As an aside, I once worked with a man whose appraisal said: “he performs the job entirely to his own satisfaction.”


I think my forte is world-building. It’s certainly the thing I enjoy the most about writing. I love to take a fresh, blank document and create a setting, whether it’s here and now, in the far future or in some alternative reality. It might be a city or a planet, it could even be a whole Galactic civilisation.

It’s the place where my characters will have their adventures, so it has to be somewhere that they can live and work in, as well as be a place that enhances the plot.

I’ve always thought that, in a way, the setting is another character, it has all the attributes of one except speech, but it can make up for that by creating an emotion or controlling the way that everybody has to behave.

More importantly than that, the world you create all needs to fit together, the science has to be sound and it must be realistic enough to convince the reader that it really exists (or at least could).


Over the course of my nearly twenty novels, I’ve had quite a bit of practice in creating environments. My readers seem to like what I’ve done, judging by the comments that I get in reviews. Here are a few,


The worlds of Skander and the Syk’m’s realm are superbly crafted, demonstrating Mr Dee’s undeniable skill in world-building


This is the third book that I have read from this author, and each time I’m more amazed by Mr Dee’s ability to create worlds that feel real, as if they may already exist.
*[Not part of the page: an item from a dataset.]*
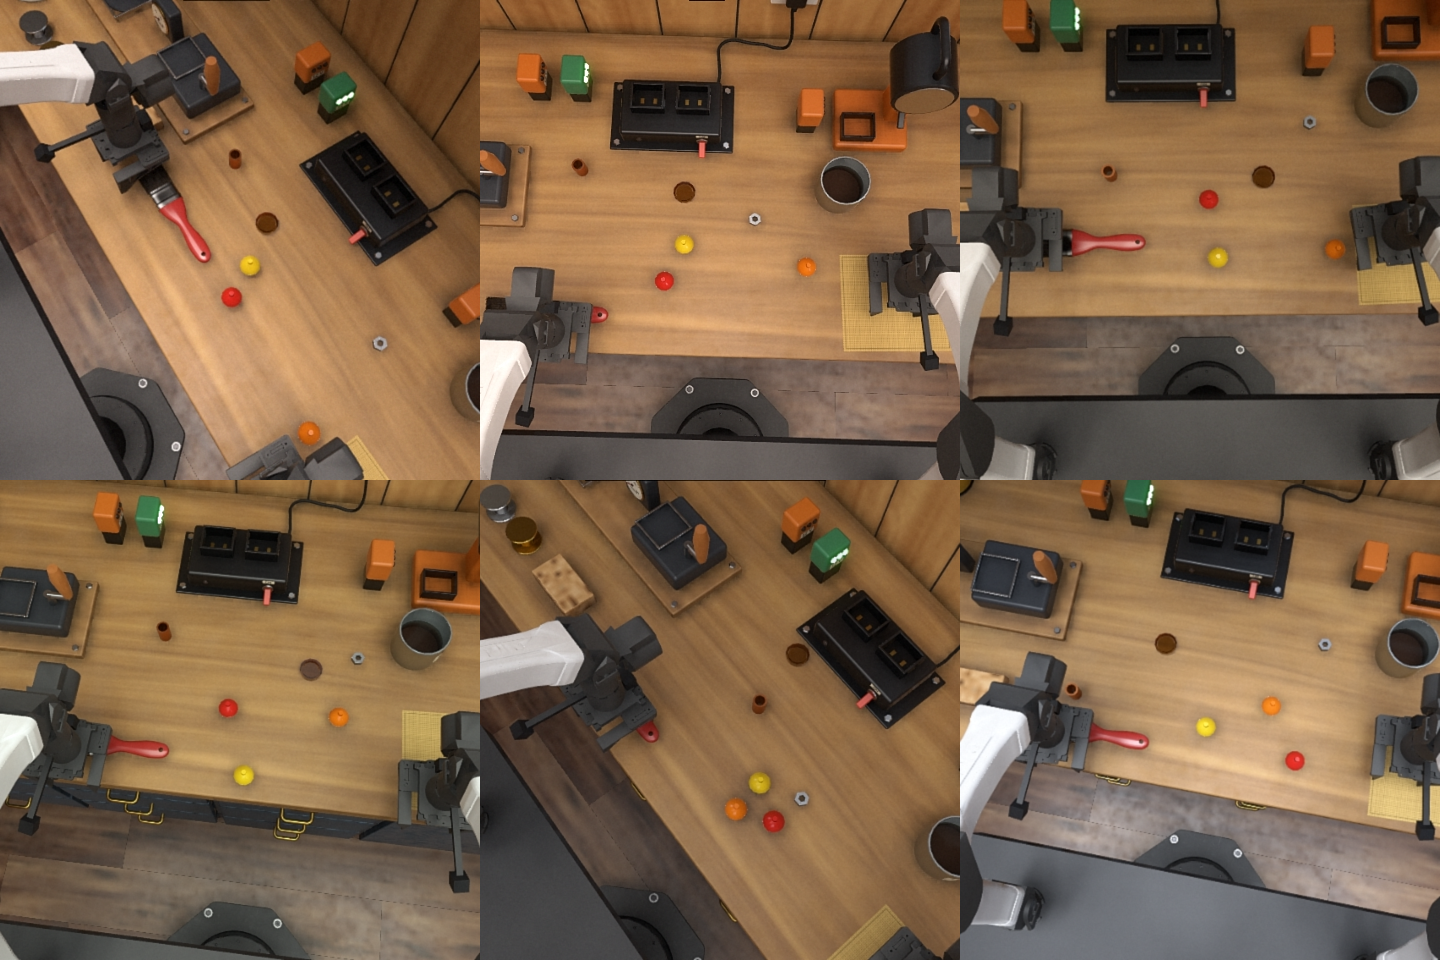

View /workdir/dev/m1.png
The planet descriptions are one of my most favorite aspects of this book. I was transfixed with the beauty of it all. Mr Dee enraptures the reader with his poetic descriptions and the pictures he painted swirled in my mind deepening the stories impact as I read.


The author establishes a sense of period so convincingly in the opening chapters that I felt transported to his world, mind, body, and soul. You can barely go a paragraph without some devilishly clever steampunk device implicating itself into the story. The grimy, sooty, coal-infested cities of a steampunk age are felt no less viscerally.


There’s some fantastic world-building too, Richard Dee takes the normal and the not so normal, to create the planet Ecais, it was so vivid I could almost picture it in my head.


I’m incredibly grateful to everyone who leaves comments like that, it makes me feel like it’s all worth it.


How do I build a world?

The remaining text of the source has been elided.